Background: It is unclear whether patients with chronic kidney disease who are more autonomous in medical decision making have better outcomes than those who are not. We examined the contribution of patient autonomy to treatment selection (peritoneal dialysis versus hemodialysis) and subsequent association with transplantation and survival.
Methods: Data were obtained from the Dialysis Morbidity and Mortality Study Wave 2, a national random sample of 4,025 new dialysis patients enrolled during 1996 and 1997 and followed up until October 31, 2001. Responders were asked to quantify their contribution to treatment selection and were grouped based on perceived degree of participation as patient led, team led, or patient and team led. Groups were compared and subsequent outcomes were evaluated by using Cox regression.
Results: Six hundred thirty-six patients (26.3%) reported a patient-led decision, 860 patients (35.6%) reported a team-led decision, and 922 patients (38.1%) reported a patient-and-team-led decision in treatment assignment.
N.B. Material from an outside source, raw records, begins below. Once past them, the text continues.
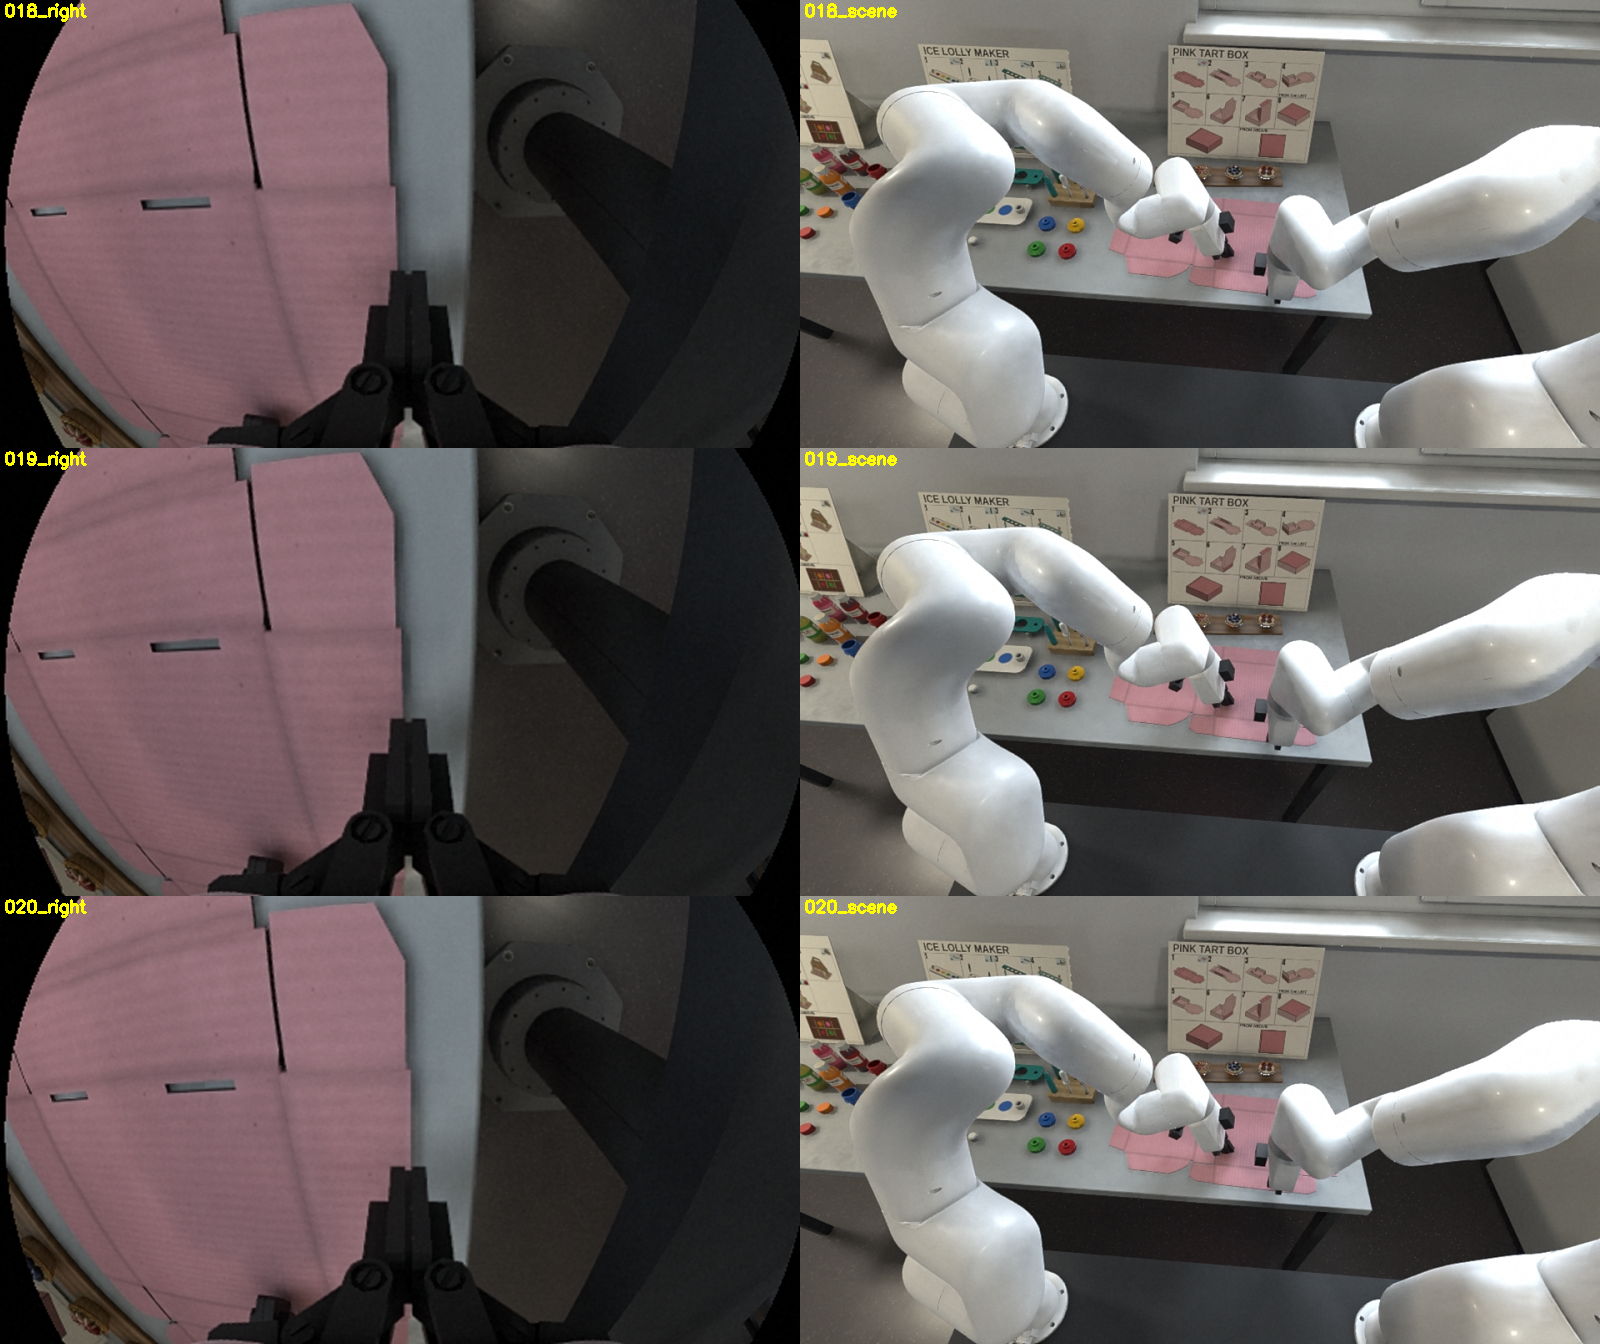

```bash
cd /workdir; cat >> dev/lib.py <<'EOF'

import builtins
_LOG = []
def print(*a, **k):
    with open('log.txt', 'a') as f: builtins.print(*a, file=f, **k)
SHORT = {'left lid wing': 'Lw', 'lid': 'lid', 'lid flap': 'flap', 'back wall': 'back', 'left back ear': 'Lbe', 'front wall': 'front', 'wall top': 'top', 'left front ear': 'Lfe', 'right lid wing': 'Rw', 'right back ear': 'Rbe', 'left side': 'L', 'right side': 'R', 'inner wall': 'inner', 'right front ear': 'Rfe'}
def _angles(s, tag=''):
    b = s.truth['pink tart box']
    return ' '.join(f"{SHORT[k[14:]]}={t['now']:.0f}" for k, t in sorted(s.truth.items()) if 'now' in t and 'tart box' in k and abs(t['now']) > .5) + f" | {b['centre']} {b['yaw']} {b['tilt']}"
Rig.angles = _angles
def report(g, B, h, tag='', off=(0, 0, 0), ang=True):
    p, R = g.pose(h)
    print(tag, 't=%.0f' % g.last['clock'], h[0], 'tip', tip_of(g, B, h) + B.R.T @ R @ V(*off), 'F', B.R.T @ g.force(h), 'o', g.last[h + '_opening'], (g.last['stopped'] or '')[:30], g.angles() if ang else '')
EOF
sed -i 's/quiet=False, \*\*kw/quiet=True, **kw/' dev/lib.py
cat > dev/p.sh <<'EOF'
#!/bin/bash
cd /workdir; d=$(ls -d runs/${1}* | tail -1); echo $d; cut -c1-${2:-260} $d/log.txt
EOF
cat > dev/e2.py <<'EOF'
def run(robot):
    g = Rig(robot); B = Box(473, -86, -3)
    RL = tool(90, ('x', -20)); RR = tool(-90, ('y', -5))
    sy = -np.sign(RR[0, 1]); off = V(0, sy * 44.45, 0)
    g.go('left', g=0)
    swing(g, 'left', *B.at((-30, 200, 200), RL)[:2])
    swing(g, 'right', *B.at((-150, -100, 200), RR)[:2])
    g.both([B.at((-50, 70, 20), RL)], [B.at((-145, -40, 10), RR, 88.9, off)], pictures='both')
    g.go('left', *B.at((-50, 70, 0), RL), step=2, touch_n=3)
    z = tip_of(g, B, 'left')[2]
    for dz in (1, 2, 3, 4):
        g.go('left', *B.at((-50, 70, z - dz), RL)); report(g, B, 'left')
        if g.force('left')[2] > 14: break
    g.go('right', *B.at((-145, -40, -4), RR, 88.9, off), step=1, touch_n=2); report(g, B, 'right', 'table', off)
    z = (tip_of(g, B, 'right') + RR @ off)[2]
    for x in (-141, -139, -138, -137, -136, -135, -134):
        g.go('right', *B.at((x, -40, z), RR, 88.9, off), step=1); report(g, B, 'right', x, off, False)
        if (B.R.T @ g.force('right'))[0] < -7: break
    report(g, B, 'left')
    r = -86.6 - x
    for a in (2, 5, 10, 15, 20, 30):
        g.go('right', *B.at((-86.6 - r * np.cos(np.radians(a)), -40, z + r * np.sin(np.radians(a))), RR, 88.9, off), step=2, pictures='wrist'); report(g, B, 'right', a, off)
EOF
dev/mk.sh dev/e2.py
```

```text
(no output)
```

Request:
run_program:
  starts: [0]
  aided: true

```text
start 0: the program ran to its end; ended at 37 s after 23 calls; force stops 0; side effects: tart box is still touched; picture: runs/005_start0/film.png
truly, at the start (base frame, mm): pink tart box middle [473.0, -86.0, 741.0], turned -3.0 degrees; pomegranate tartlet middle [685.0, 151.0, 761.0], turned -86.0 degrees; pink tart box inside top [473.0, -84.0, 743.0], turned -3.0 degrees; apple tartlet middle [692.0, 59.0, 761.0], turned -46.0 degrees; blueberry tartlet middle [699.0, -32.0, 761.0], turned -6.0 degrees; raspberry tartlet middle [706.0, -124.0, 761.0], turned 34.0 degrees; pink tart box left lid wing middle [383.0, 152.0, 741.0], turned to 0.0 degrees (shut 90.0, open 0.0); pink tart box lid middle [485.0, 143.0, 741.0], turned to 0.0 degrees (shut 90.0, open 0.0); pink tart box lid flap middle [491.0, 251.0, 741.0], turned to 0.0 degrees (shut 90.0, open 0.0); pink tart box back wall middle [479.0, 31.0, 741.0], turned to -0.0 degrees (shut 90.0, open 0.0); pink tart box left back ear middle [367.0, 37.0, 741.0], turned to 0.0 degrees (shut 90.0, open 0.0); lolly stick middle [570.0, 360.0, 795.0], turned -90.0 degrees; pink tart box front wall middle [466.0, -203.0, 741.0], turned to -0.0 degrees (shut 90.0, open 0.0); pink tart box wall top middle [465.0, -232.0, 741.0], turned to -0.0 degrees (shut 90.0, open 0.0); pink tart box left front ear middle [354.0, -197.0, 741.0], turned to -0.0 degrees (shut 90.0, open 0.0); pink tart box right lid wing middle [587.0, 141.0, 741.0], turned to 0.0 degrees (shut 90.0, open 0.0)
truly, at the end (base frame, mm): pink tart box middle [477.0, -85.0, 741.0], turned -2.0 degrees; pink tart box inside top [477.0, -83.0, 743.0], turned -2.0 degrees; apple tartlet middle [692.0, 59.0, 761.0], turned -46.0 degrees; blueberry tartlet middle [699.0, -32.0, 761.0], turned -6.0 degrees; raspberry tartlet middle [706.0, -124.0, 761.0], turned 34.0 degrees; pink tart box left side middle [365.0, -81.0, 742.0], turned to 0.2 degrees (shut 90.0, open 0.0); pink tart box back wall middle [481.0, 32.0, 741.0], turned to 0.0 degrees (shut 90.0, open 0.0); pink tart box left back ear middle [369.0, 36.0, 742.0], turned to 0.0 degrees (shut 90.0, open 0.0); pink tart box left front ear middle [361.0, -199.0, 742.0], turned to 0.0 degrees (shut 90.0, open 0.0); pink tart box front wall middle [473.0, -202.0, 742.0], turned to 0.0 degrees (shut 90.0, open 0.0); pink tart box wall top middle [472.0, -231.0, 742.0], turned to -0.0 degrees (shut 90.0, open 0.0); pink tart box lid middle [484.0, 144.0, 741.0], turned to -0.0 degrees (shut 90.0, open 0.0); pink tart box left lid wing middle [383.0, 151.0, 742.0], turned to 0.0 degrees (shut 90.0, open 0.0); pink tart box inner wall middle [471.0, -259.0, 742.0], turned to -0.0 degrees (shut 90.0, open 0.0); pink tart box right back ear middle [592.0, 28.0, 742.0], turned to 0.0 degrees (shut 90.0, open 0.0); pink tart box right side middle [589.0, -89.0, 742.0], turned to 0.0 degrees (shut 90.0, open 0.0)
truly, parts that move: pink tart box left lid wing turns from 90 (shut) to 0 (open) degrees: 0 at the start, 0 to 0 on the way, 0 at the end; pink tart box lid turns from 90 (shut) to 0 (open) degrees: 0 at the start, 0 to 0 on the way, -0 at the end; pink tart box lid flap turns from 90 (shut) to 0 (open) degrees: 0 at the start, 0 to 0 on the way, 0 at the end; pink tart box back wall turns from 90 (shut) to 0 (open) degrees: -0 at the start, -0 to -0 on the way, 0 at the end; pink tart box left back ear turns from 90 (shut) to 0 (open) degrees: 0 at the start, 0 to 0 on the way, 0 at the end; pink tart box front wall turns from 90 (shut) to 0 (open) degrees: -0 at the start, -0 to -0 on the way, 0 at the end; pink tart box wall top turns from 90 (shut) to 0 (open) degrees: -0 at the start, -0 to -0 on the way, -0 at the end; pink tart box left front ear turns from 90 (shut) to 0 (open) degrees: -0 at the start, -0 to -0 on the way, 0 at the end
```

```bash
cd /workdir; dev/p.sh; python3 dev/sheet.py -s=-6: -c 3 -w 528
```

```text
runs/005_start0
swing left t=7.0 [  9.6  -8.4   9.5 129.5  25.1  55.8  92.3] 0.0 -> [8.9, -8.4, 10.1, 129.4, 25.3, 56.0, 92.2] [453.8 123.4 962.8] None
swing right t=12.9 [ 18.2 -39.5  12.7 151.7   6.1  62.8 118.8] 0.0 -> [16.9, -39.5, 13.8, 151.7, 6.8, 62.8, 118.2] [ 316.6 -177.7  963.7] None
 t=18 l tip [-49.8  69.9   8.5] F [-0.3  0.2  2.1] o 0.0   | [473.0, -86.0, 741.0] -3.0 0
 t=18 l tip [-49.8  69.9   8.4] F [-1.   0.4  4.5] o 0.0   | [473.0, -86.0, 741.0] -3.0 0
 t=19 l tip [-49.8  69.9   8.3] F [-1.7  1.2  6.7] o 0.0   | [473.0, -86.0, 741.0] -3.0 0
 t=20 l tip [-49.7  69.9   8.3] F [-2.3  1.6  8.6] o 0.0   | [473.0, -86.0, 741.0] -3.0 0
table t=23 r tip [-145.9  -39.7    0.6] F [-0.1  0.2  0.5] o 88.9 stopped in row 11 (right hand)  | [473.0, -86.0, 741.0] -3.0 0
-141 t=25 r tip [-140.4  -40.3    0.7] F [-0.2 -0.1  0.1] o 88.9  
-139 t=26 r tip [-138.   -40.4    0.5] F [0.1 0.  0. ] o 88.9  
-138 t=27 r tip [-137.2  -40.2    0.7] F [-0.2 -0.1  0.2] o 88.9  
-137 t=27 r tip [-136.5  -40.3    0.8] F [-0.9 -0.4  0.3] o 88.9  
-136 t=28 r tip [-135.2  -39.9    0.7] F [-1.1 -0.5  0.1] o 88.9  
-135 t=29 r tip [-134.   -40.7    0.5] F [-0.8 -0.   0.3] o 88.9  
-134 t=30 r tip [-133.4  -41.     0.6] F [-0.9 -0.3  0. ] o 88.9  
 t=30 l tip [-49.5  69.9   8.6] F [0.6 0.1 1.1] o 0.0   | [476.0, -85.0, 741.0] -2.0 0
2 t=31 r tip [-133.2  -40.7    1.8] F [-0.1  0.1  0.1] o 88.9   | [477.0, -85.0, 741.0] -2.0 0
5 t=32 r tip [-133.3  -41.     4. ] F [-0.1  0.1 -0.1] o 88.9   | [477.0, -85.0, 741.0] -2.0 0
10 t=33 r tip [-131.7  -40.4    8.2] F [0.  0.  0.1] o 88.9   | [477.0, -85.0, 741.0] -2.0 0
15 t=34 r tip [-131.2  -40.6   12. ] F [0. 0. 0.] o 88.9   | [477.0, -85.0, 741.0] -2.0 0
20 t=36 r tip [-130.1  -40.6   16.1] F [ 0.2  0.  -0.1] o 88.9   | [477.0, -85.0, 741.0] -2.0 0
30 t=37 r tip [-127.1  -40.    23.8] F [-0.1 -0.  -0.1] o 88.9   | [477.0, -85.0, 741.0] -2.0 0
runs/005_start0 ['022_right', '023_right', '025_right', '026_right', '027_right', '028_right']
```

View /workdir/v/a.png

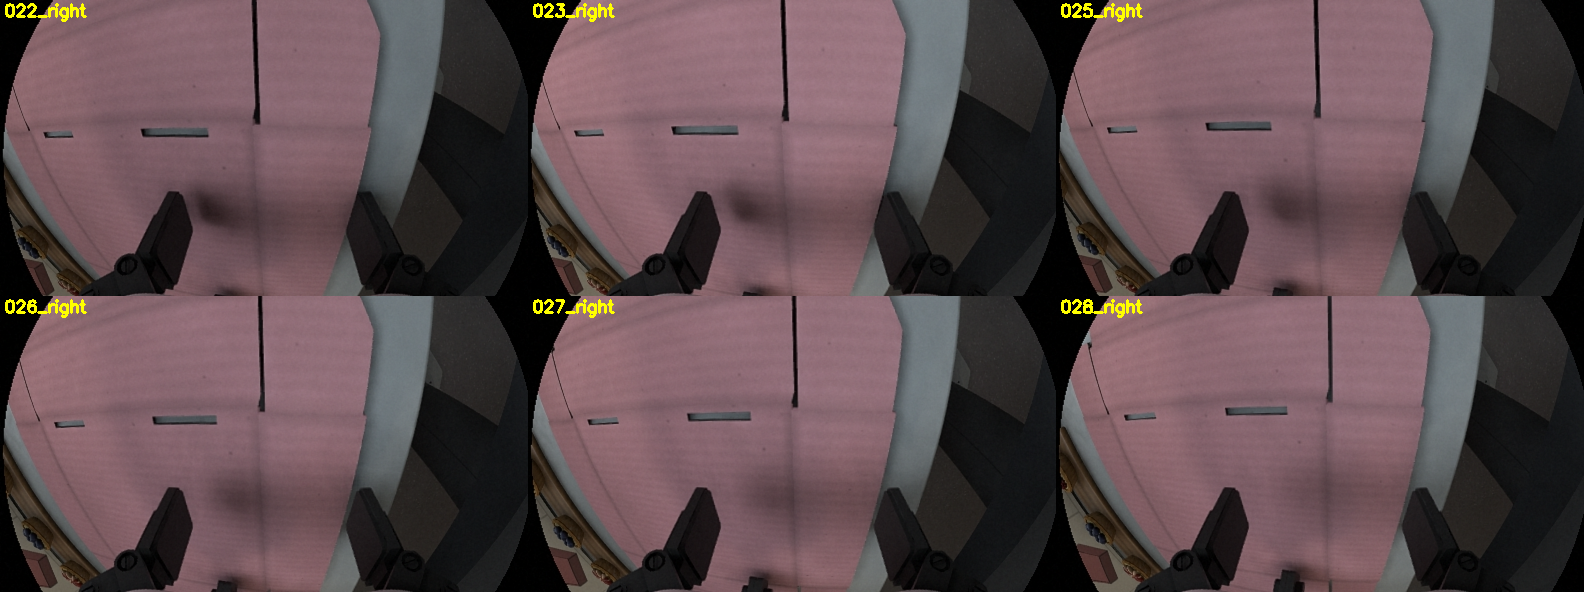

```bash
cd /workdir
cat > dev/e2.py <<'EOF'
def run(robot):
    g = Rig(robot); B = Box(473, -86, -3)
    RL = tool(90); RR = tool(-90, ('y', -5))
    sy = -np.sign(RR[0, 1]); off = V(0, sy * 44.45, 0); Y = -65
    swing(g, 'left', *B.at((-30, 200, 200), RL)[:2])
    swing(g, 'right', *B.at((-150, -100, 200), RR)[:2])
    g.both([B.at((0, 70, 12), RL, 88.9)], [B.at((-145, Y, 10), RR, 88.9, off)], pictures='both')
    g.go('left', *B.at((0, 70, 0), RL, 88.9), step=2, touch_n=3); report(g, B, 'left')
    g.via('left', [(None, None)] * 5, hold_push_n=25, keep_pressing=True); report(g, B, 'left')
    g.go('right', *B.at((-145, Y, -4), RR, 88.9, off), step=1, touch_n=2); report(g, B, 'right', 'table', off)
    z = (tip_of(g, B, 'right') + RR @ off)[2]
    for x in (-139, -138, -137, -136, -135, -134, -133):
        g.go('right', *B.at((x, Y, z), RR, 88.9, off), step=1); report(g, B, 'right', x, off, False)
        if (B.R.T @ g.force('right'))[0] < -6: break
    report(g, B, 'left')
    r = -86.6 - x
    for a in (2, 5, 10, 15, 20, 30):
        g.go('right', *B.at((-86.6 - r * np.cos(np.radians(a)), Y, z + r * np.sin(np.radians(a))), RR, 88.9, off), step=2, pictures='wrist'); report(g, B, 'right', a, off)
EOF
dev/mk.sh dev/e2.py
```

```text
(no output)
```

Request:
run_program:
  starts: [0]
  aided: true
Unadjusted death rates were significantly lower (127 versus 159 versus 207 deaths/1,000 patient-years at risk; P < 0.0001), and transplantation rates were significantly higher (103 versus 88 versus 41 transplantations/1,000 patient-years at risk; P < 0.0001) for patients reporting the greatest contribution to modality selection. With adjustment for case mix, mortality risks were lowest (relative risk [RR], 0.84; 95% confidence interval [CI], 0.71 to 0.99) and transplantation rates were highest (RR, 1.44; 95% CI, 1.07 to 1.93) for the patient-led group.
Conclusion: Although the contribution of patient selection factors cannot be completely ignored, this analysis supports an association of patient autonomy with transplantation and survival. Greater efforts to empower patients with chronic kidney disease during the period before end-stage renal disease may improve clinical outcomes.